- Education: CalArts
- Occupation: Painter
- Spouse: Mandy Gonzalez

= Douglas Melini =

Douglas Melini is a New York City and New Jersey based American painter and a CalArts alumnus.

==Career==
Melini's paintings are combinations of patterned optical illusions and painterly abstract expression that explore the relationship between color, texture, and space. He often extends his patterns and vibrant colors across the frame, adding a third-dimension to the work. In more recent works, Melini has explored layering different textures over his signature geometric patterns with thick paint strokes. His once completely abstract work has become more pictorial in nature, referencing the landscape. Melini holds an MFA from California Institute of the Arts.

Melini's first solo show in NYC was at the historical White Columns, where the artist showed a 63 foot long painting that was hung wall to wall in one of the galleries' famous white rooms.

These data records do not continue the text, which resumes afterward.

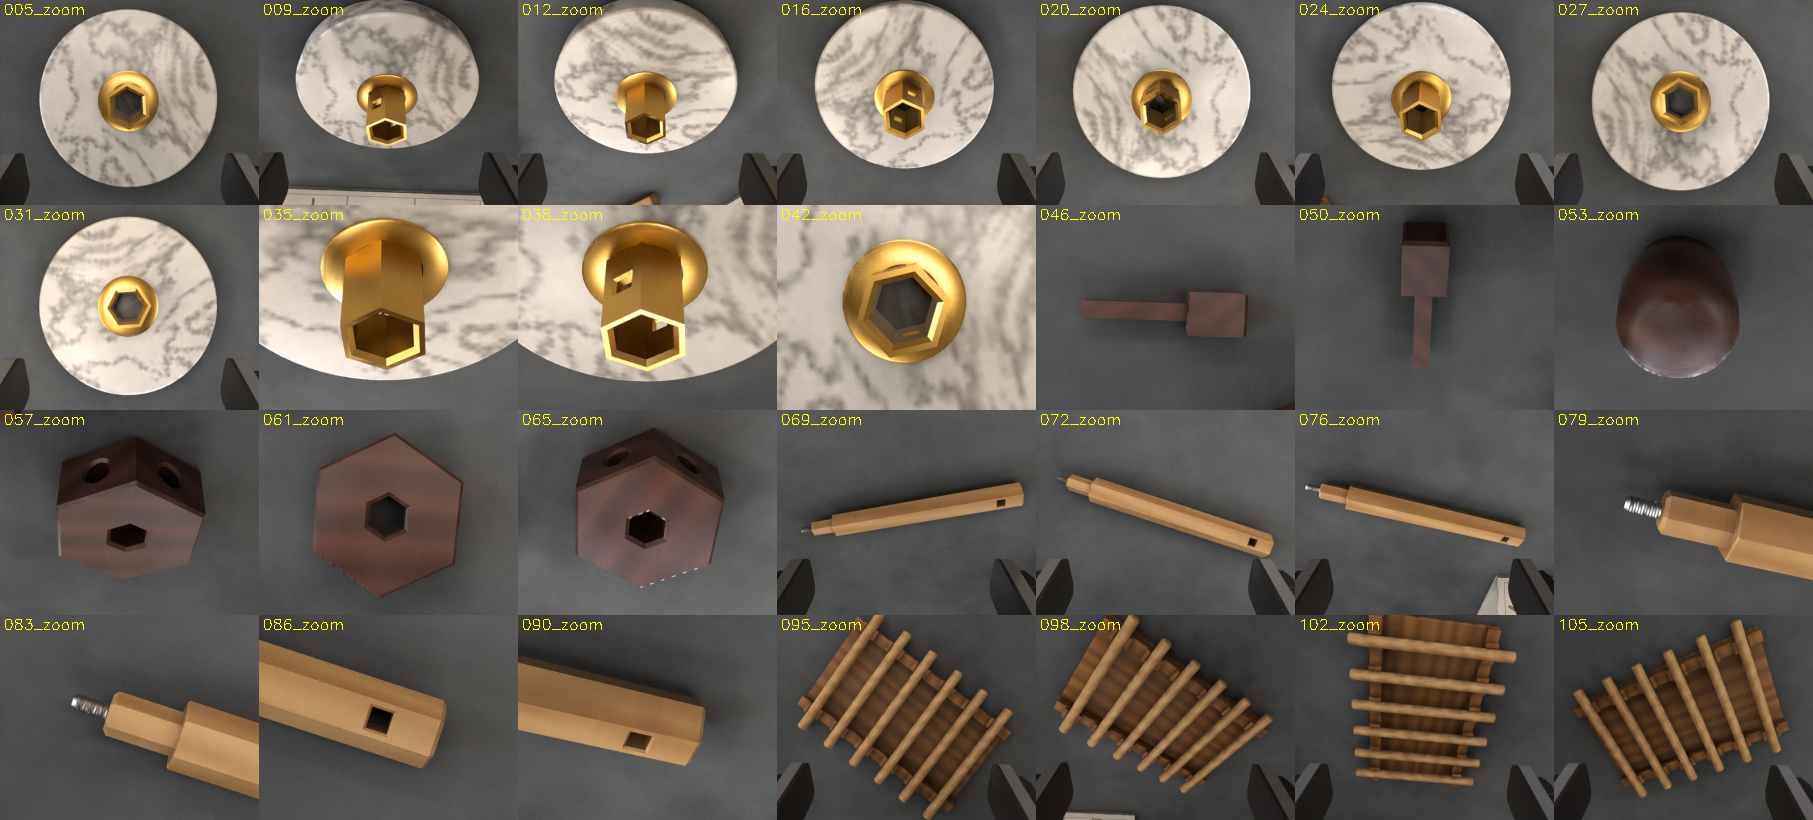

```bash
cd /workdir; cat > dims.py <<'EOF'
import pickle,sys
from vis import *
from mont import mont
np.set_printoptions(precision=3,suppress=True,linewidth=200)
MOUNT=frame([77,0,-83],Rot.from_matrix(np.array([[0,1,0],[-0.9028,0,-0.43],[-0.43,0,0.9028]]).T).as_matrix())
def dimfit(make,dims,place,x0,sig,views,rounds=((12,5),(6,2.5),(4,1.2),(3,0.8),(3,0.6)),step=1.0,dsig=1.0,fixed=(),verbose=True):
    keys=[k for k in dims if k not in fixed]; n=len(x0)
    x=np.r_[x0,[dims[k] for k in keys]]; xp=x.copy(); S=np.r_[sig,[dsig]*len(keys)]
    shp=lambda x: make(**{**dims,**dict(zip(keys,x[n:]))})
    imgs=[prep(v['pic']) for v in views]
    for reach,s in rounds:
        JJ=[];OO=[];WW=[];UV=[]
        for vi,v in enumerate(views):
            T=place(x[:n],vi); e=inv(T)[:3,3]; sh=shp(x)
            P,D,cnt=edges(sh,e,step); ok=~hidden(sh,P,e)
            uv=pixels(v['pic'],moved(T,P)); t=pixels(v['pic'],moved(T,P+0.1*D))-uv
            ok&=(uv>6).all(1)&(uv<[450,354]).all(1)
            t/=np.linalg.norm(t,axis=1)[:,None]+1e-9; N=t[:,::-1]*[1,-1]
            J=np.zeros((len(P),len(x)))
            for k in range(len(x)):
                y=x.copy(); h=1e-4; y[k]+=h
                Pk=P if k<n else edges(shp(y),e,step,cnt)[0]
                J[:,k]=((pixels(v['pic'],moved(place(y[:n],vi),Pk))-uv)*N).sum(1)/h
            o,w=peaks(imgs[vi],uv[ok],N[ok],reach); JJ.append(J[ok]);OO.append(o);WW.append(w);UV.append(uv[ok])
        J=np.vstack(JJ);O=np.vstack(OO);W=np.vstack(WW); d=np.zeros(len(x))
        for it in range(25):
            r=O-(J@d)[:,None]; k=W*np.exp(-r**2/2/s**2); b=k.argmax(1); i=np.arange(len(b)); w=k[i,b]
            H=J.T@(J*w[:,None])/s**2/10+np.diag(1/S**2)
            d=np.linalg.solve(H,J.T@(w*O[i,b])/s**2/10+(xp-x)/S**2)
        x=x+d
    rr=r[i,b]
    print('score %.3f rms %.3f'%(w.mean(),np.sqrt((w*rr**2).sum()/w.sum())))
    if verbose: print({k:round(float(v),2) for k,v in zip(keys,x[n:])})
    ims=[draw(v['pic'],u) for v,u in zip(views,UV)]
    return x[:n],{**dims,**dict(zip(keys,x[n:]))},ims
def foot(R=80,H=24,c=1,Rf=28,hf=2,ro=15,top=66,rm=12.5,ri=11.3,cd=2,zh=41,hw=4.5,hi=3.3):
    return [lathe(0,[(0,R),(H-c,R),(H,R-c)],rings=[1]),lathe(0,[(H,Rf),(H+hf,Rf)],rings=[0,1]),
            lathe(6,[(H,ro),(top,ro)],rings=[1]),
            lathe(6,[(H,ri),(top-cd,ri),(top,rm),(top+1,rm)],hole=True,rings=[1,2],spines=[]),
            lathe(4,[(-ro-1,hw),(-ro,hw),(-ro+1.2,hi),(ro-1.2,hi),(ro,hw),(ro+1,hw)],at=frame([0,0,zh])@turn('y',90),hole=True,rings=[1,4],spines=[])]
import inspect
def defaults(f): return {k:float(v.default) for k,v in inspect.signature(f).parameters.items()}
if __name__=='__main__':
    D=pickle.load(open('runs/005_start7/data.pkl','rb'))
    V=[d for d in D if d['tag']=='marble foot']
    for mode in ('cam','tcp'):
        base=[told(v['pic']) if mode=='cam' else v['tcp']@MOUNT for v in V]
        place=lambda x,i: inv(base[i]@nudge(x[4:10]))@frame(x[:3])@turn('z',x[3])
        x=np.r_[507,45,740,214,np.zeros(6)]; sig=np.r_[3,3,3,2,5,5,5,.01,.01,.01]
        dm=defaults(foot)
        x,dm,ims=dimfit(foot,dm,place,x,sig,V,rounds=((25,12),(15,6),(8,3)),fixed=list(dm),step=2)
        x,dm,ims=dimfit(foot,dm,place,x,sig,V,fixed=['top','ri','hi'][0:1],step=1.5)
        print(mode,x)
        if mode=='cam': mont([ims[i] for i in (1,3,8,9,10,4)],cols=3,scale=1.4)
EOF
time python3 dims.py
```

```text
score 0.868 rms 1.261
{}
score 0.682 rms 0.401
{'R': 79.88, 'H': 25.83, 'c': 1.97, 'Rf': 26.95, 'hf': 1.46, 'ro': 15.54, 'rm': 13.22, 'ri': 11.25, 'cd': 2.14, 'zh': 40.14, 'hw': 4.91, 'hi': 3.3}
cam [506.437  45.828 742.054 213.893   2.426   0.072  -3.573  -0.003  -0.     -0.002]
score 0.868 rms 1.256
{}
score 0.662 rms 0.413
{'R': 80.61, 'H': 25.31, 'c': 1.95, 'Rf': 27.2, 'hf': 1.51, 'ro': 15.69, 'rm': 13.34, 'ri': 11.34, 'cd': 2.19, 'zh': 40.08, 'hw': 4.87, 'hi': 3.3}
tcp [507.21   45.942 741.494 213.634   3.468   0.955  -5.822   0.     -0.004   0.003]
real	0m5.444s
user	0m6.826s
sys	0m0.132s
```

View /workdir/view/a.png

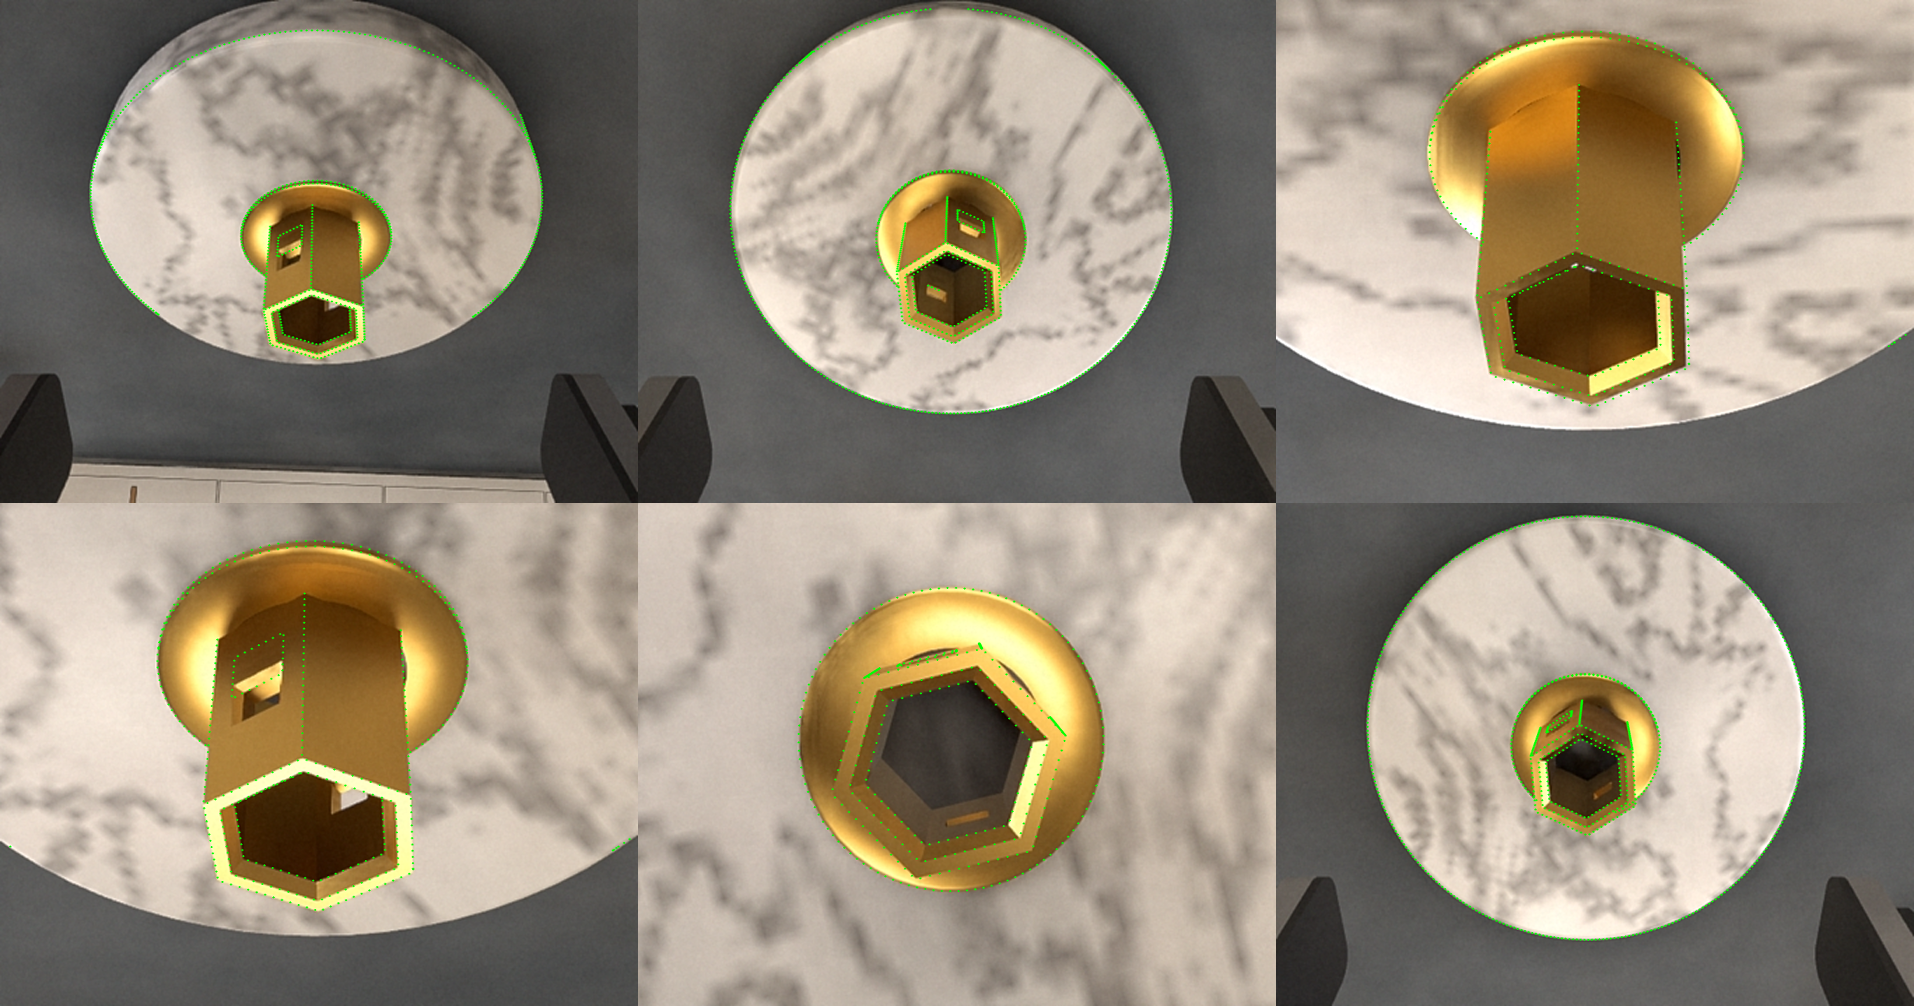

Melini was represented by the famous and groundbreaking gallery Feature Inc. until the death of Hudson (the gallery's owner and creator) in 2014. The artist is currently represented by VanDoren Waxter with locations on the Lower East Side and Uptown. Other shows include PS1, Long Island City, New York, The Suburban Oak Park, Illinois, Richard Heller Gallery, Los Angeles, CC Andraxt, Mallorca, Spain, The Rocket Gallery, London, The Daimler Collection, Berlin, Germany.

He has received grants from Marie Walsh Sharpe Foundation Studio Residency, NYFA Fellowship in Painting, Change Inc. Melini's work has been shown all over the country and world and it is included in numerous private and public collections such as: The Daimler Collection, Berlin, Germany, Neuberger Berman LLC, New York, NY, The Progressive Corporation, Cleveland, Ohio, The Phillip Schrager Collection, Omaha, Nebraska, Wellspring Capital Corporation, New York, NY.

Douglas Melini paintings are a fusion of various art movements like Minimalism and Pattern and Decoration. This is described as "This odd couple meets in jagged, symmetrical patchworks that reprise the Minimalist grid in patterns that resemble fabrics, specifically the checks, plaids and tattersalls of shirts, vests, handkerchiefs and jacket linings. A fastidious, distinctly physical sense of craft prevails, with a tolerance for little drips and slurps of paint that softens its slight obsessiveness." by Roberta Smith of The New York Times. Taut surfaces in his works are described as "dizzyingly intricate" which is credited to the array of pictorial references that have been built into them.

==Personal life==
Douglas Melini is married to the actress Mandy Gonzalez.